1770 年代、グリゴリー・ポチョムキン公爵は、ロシア軍の改革に着手し、兵士を面倒な髪型から解放した。「髪をカールさせたり、髪粉をかけたり、編み込んだりするのが兵士の仕事か?彼らは侍従ではない。巻き髪は何のためか?髪粉、油、小麦粉、ヘアピン、三つ編みなどで面倒な思いをするよりも、髪を洗ってとかしたほうがよほど健康的であることに誰もが同意するはずだ。兵士の身じまいは、起き上がるや準備完了といったものであるべきだ!」。公爵はこう書いた。
それ以来、兵士たちは再び以前のように、「壺」の髪型に散髪し、かつらと巻き髪は主に儀式と警備の任務に就く衛兵にのみ残された。

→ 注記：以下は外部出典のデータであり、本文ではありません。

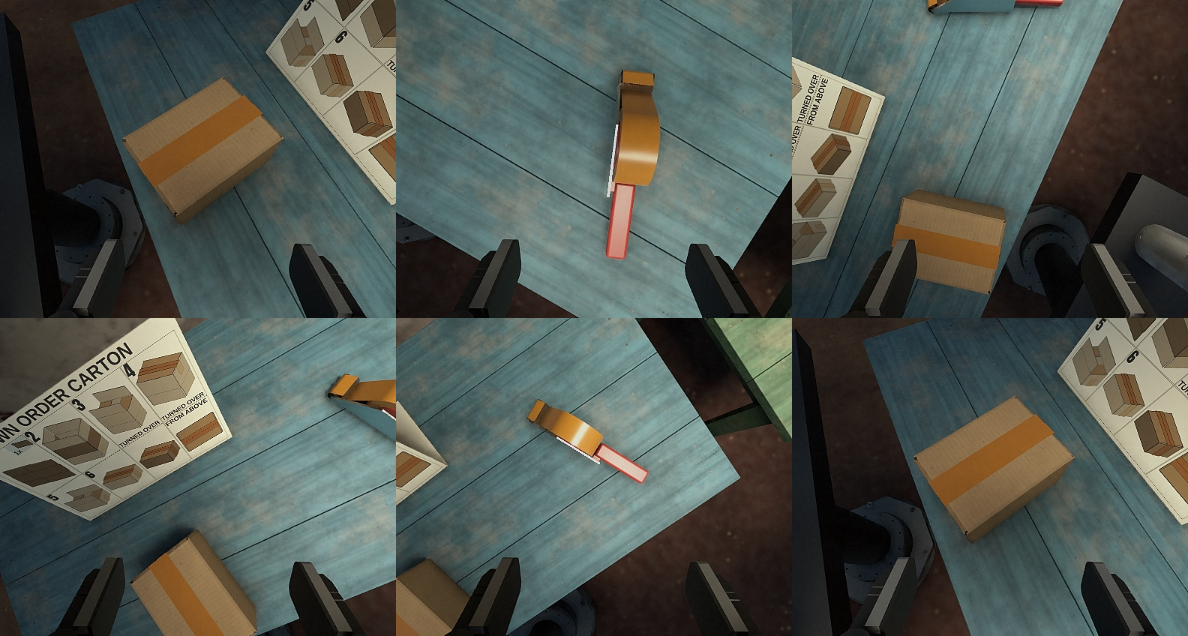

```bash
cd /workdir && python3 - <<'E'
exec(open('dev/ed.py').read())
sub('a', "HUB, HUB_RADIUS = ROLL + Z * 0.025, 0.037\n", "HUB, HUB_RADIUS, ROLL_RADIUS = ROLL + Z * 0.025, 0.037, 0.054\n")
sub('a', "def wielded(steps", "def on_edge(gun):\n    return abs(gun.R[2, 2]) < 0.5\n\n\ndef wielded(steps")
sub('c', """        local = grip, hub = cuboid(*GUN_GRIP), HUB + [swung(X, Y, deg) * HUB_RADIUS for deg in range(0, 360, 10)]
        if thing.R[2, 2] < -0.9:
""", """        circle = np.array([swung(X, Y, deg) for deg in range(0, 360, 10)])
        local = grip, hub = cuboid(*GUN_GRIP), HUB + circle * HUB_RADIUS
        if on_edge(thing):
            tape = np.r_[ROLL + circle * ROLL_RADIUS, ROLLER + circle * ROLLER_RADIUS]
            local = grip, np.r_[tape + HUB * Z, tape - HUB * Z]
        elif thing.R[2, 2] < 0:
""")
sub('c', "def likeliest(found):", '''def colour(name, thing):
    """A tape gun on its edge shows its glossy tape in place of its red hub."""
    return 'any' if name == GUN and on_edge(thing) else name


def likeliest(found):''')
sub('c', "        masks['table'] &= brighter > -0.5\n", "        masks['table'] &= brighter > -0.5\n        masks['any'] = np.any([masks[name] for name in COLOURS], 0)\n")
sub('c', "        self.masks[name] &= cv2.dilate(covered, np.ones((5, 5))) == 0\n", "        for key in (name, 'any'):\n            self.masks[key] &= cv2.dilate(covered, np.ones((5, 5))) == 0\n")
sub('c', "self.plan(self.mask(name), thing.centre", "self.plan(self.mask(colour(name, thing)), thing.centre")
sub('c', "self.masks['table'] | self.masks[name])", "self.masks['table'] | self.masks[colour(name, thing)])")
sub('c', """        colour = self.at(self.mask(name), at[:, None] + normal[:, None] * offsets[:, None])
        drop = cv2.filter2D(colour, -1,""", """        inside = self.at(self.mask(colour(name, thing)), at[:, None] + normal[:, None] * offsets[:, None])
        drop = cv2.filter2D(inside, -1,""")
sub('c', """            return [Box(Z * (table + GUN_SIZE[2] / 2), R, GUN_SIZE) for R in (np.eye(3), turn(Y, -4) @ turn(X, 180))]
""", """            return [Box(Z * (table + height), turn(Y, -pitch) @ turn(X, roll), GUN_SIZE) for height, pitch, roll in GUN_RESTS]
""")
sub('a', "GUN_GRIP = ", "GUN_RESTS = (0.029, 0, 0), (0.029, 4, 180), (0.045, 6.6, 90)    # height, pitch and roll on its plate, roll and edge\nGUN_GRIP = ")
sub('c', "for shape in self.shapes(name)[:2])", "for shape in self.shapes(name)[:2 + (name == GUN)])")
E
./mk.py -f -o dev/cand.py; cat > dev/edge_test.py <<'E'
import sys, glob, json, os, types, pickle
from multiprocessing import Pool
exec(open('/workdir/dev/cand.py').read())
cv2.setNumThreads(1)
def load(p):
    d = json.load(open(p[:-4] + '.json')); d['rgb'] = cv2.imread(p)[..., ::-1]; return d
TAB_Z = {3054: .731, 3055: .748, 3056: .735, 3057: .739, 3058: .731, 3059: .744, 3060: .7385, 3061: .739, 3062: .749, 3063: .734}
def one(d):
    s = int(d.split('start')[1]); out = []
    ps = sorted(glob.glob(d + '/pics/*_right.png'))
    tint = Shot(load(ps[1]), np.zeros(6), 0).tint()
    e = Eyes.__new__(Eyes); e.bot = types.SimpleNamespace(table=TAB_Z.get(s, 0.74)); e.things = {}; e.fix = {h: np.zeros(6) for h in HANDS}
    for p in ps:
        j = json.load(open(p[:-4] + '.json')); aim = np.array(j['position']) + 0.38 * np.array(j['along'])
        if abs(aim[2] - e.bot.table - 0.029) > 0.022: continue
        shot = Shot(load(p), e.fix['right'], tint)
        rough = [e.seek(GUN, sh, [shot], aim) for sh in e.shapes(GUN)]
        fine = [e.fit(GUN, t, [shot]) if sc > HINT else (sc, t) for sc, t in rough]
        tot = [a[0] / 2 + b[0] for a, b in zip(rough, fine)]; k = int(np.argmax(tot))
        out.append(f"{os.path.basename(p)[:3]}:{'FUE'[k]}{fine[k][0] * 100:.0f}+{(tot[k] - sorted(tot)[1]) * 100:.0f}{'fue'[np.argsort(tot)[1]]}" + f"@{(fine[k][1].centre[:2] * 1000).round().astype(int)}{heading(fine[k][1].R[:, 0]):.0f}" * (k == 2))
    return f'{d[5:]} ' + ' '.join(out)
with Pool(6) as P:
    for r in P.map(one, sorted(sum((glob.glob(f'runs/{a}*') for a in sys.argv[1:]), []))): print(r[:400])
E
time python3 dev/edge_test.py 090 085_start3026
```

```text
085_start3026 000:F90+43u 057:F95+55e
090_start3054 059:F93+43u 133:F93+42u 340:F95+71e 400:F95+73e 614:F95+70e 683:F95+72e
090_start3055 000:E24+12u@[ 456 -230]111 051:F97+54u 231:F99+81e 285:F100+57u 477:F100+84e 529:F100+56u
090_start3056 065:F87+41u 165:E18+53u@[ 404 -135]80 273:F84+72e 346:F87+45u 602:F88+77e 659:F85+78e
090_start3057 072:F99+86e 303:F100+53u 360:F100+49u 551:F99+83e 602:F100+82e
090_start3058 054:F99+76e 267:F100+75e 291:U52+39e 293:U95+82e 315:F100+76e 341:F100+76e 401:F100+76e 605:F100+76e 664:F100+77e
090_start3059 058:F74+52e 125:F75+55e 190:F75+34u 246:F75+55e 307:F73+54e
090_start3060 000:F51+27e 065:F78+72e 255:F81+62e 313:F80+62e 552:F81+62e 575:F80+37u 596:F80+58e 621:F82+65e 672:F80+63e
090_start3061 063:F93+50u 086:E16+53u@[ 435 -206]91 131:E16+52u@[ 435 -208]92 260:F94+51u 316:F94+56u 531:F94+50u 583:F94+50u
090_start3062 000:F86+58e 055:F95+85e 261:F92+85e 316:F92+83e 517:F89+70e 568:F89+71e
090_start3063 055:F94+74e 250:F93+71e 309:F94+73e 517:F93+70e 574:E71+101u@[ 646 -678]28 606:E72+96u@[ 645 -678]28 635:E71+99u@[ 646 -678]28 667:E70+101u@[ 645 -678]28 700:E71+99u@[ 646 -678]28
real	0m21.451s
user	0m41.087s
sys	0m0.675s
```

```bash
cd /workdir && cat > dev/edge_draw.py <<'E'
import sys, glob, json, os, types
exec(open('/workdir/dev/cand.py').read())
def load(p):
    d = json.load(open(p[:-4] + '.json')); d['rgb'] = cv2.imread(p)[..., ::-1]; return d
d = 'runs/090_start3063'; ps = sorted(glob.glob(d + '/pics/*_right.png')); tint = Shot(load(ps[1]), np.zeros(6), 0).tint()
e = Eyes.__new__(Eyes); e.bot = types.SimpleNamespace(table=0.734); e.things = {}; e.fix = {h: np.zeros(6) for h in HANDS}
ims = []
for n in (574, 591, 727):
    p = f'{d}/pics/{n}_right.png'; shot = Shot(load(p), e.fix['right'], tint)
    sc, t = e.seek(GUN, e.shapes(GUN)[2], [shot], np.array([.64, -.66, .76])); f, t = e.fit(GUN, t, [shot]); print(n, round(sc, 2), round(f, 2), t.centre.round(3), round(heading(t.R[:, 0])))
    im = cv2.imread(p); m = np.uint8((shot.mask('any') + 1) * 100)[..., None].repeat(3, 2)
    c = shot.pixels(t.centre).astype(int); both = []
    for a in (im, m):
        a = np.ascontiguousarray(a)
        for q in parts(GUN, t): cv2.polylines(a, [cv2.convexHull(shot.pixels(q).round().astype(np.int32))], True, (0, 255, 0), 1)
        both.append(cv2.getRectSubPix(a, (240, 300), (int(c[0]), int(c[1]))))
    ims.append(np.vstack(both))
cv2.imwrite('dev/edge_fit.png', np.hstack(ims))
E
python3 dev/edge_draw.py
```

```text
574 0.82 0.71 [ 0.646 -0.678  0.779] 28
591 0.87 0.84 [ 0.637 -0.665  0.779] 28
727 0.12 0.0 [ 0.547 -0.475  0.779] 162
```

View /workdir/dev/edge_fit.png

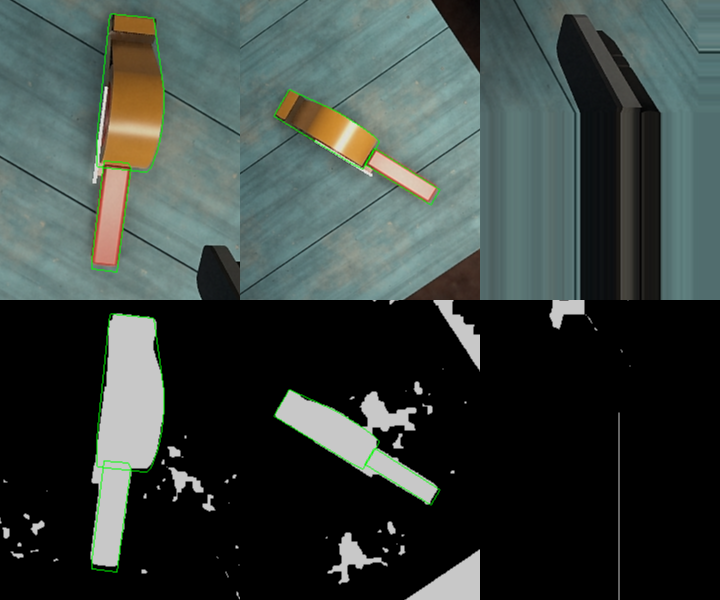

悲しいかな、カツラと三つ編みの悪夢が、パーヴェル1世治下のロシア軍に戻ってきた。パーヴェルは、すべての将兵が自分にそっくり、ということは彼が崇拝するフリードリヒ2世(大王)のように見えてほしかった。
問題は、1796年当時、このスタイルはもはや絶望的に時代遅れであり、軍隊には理髪師がほとんどいなかったので(連隊あたり2人以下)、兵士たちは観閲式やパレードの前にはほぼ眠らず、お互いの髪に粉をかけたりポマードを塗ったりした。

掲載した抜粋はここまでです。